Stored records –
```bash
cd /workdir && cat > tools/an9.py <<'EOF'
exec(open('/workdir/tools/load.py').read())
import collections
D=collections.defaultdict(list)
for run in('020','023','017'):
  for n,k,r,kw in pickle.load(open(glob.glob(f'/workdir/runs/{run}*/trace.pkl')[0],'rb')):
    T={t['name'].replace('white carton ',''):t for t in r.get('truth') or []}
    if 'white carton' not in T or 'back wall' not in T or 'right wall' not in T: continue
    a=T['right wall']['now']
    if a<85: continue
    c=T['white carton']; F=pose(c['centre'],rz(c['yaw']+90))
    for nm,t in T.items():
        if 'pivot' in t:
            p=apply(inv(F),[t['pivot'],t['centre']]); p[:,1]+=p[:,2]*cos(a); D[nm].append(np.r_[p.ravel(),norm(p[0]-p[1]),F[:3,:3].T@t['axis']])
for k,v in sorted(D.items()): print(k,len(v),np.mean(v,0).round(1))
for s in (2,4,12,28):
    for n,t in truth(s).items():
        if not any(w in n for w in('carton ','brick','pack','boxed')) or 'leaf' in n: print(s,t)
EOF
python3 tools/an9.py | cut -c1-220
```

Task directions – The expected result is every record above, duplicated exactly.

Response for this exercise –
```bash
cd /workdir && cat > tools/an9.py <<'EOF'
exec(open('/workdir/tools/load.py').read())
import collections
D=collections.defaultdict(list)
for run in('020','023','017'):
  for n,k,r,kw in pickle.load(open(glob.glob(f'/workdir/runs/{run}*/trace.pkl')[0],'rb')):
    T={t['name'].replace('white carton ',''):t for t in r.get('truth') or []}
    if 'white carton' not in T or 'back wall' not in T or 'right wall' not in T: continue
    a=T['right wall']['now']
    if a<85: continue
    c=T['white carton']; F=pose(c['centre'],rz(c['yaw']+90))
    for nm,t in T.items():
        if 'pivot' in t:
            p=apply(inv(F),[t['pivot'],t['centre']]); p[:,1]+=p[:,2]*cos(a); D[nm].append(np.r_[p.ravel(),norm(p[0]-p[1]),F[:3,:3].T@t['axis']])
for k,v in sorted(D.items()): print(k,len(v),np.mean(v,0).round(1))
for s in (2,4,12,28):
    for n,t in truth(s).items():
        if not any(w in n for w in('carton ','brick','pack','boxed')) or 'leaf' in n: print(s,t)
EOF
python3 tools/an9.py | cut -c1-220
```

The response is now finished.